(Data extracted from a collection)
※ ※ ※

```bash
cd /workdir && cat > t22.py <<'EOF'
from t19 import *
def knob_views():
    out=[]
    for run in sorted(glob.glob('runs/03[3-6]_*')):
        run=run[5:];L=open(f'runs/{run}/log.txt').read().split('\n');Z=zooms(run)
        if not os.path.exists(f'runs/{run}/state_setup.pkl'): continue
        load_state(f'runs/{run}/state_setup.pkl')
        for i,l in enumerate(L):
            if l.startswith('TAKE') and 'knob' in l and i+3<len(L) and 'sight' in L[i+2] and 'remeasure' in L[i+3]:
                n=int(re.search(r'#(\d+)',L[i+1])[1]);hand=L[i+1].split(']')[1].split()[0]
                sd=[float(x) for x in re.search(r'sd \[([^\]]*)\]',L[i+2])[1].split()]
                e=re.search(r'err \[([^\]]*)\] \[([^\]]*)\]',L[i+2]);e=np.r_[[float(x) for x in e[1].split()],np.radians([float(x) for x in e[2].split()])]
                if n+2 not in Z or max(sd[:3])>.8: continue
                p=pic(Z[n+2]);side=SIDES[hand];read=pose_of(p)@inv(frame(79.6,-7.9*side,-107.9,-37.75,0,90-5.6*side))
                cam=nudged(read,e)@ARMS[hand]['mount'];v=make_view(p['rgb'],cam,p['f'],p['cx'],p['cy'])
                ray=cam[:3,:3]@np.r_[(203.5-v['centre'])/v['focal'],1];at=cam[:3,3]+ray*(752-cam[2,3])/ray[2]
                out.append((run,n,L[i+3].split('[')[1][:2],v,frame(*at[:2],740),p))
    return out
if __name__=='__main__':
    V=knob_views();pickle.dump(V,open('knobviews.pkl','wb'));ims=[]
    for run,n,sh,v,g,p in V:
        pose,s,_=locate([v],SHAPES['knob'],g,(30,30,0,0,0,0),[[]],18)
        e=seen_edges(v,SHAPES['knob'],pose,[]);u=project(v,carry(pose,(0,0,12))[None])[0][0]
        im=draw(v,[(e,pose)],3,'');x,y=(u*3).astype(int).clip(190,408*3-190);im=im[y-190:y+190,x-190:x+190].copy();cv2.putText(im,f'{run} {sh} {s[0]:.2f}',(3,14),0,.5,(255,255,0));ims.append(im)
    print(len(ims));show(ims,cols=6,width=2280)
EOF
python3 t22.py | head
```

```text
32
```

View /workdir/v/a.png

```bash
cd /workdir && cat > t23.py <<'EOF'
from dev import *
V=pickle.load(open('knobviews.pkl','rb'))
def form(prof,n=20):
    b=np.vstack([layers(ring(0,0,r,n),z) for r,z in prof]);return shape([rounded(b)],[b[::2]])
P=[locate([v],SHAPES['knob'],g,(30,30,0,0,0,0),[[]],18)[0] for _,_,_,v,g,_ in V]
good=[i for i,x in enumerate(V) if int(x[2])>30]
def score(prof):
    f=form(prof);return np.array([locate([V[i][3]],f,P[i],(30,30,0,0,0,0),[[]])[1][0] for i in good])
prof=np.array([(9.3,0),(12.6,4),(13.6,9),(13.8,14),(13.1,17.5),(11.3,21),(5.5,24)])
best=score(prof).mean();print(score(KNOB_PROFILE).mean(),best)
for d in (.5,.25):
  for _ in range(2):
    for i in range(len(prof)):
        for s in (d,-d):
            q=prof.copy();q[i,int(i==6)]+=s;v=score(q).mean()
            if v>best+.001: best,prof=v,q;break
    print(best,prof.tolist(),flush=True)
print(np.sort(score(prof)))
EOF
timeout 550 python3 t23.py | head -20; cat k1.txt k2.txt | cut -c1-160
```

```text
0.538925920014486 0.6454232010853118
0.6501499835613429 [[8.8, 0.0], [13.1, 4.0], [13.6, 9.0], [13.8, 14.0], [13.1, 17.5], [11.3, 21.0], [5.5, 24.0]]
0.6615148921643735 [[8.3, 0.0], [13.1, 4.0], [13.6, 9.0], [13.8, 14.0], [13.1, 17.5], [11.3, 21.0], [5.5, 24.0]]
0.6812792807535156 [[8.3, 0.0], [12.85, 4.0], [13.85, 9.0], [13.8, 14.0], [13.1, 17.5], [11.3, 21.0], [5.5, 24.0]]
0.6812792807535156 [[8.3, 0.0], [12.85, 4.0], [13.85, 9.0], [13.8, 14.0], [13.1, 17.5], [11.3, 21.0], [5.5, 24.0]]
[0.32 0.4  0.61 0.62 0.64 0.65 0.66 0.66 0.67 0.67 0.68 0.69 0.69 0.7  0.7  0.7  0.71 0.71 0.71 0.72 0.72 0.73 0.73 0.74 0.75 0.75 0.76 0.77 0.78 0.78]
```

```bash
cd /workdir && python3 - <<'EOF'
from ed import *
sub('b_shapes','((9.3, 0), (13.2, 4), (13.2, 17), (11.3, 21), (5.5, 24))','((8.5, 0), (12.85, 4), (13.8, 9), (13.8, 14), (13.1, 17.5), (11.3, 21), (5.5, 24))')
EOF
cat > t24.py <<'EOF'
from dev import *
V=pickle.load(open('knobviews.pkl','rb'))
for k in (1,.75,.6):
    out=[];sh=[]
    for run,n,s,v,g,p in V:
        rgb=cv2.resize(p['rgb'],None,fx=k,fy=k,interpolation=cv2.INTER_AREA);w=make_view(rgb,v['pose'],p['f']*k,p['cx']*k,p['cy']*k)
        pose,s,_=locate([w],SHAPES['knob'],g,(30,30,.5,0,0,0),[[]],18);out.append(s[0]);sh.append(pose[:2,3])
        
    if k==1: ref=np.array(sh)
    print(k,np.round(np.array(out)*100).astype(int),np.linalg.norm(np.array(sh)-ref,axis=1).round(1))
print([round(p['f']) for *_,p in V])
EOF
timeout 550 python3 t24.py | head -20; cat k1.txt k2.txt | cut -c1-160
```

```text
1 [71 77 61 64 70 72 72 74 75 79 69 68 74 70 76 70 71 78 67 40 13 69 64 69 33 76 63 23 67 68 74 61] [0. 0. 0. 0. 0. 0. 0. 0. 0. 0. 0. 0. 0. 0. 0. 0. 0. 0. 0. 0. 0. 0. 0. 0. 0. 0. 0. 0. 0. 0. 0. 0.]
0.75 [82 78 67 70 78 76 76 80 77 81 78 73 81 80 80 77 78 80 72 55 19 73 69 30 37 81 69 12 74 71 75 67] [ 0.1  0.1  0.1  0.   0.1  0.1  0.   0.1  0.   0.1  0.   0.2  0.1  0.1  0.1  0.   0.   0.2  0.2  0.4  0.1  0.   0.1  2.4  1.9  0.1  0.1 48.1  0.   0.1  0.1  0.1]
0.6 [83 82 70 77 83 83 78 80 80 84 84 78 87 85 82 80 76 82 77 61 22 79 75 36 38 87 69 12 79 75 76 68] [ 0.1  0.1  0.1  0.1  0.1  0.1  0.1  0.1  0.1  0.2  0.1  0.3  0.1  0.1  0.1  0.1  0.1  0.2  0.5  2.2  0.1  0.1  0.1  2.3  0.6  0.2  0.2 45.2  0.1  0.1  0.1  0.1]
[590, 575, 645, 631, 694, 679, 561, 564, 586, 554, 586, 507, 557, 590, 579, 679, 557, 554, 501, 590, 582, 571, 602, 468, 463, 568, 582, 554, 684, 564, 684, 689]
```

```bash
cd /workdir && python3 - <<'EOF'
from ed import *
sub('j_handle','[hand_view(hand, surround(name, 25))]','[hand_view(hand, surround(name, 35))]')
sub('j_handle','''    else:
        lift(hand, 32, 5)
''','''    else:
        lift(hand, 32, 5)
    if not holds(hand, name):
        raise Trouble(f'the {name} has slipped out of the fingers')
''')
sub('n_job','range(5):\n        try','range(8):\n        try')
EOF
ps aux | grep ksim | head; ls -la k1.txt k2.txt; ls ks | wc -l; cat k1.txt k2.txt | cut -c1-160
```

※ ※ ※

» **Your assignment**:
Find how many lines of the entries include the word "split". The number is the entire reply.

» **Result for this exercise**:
5